Acacia nana, also known as the small red-leaved wattle, is a shrub belonging to the genus Acacia and the subgenus Phyllodineae where it is endemic to eastern Australia.

Description

The shrub typically grows to a height of 0.2 to 2 m (7.9 in to 6 ft 6.7 in) and has reddish to brown branchlets that are usually hairy. Like most species of Acacia it has phyllodes rather than true leaves. The evergreen phyllodes have a straight narrowly elliptic to oblanceolate shaped phyllodes with an excentric mucro. The glabrous to sub-glabrous phyllodes are 3 to 8 cm (1.2 to 3.1 in) in length and 7 to 6 mm (0.28 to 0.24 in) wide with a single nerve per face and age to a red colour. It has racemose inflorescences with spherical flower-heads that conatin 7 to 12 golden coloured flowers.
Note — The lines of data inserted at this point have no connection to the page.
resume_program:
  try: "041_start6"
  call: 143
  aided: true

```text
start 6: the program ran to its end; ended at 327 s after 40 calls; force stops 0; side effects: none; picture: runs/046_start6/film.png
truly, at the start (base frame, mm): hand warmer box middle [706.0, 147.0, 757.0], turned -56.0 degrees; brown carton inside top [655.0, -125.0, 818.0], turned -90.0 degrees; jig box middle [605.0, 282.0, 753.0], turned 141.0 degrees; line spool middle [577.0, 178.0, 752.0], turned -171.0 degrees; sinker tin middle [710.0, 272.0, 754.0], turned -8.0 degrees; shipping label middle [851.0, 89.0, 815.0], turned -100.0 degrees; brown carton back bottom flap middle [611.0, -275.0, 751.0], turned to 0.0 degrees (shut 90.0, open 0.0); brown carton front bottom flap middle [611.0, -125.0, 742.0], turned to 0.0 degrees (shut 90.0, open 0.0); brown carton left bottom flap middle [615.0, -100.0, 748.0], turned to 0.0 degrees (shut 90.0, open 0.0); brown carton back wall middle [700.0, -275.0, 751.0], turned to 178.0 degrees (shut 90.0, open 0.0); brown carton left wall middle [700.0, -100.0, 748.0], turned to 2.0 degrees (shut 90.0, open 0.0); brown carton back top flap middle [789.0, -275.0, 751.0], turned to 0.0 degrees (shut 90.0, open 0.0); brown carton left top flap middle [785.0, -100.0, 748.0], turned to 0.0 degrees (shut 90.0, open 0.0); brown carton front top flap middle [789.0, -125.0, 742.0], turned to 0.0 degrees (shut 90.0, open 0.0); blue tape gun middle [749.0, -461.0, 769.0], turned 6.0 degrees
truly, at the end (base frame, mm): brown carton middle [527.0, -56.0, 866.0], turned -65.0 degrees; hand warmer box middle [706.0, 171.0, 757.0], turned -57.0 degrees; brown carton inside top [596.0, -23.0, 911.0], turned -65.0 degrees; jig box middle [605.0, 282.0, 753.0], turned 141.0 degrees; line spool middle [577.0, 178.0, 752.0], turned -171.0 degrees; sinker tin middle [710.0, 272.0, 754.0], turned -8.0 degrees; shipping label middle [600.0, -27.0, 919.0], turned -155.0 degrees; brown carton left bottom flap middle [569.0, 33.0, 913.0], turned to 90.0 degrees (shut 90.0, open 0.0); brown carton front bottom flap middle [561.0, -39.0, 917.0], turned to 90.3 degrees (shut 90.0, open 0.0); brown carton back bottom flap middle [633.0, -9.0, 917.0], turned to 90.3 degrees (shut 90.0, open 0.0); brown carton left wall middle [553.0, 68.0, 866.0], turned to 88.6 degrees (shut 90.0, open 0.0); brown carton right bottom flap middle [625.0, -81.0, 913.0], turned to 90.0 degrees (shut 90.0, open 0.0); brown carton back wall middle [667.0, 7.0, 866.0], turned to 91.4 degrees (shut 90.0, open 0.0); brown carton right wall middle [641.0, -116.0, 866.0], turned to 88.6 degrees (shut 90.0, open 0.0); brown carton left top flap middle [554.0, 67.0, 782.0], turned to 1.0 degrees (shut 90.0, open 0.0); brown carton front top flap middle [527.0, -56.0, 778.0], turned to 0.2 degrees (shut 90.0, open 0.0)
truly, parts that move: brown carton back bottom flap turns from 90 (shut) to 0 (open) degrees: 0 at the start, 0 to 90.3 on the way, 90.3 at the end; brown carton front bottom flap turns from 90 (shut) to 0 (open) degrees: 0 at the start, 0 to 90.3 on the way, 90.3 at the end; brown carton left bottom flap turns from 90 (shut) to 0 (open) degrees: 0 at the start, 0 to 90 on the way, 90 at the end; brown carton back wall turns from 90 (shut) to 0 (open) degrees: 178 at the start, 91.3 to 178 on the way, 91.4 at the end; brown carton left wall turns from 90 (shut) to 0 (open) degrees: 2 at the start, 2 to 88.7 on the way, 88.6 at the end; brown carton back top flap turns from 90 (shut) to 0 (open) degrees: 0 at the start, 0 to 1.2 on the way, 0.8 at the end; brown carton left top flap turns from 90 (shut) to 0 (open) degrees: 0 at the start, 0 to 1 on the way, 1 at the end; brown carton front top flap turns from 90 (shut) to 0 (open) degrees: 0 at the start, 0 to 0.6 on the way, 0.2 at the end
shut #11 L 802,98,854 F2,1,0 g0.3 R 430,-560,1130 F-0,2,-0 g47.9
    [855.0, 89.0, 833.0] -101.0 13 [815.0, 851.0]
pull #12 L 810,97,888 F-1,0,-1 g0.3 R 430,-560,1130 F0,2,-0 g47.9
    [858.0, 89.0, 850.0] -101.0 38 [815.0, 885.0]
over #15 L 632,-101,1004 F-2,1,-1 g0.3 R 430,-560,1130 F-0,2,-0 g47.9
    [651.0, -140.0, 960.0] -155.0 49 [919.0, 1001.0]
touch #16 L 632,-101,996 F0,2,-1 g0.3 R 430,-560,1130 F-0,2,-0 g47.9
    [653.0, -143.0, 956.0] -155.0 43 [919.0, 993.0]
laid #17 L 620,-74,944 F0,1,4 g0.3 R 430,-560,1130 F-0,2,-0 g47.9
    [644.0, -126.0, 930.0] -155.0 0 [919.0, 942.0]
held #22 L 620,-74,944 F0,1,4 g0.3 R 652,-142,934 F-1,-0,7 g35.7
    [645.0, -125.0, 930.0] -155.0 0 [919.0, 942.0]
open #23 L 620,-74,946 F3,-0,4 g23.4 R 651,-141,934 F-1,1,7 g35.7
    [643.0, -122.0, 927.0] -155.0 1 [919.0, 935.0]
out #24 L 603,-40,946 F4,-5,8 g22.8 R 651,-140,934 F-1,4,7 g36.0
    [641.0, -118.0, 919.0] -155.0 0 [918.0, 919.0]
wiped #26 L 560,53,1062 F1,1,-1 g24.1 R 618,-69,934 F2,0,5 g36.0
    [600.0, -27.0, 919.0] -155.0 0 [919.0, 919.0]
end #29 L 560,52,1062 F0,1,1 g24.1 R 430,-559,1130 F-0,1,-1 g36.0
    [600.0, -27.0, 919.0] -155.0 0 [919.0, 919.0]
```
Following flowering it produces chartaceous and glabrous seed pods that have a narrowly oblong to linear shape with a length of around 4 cm (1.6 in) and a width of 4 to 6 mm (0.16 to 0.24 in). The dark brown seeds inside have an elliptic shape and a length of about 4 mm (0.16 in).

Distribution

It is native to a disjunct area in the northern and central tablelands of New South Wales. The northernmost populations are found around Longford and Ebor and the southern populations are in the western Blue Mountains around Capetree and Cullen Bullen.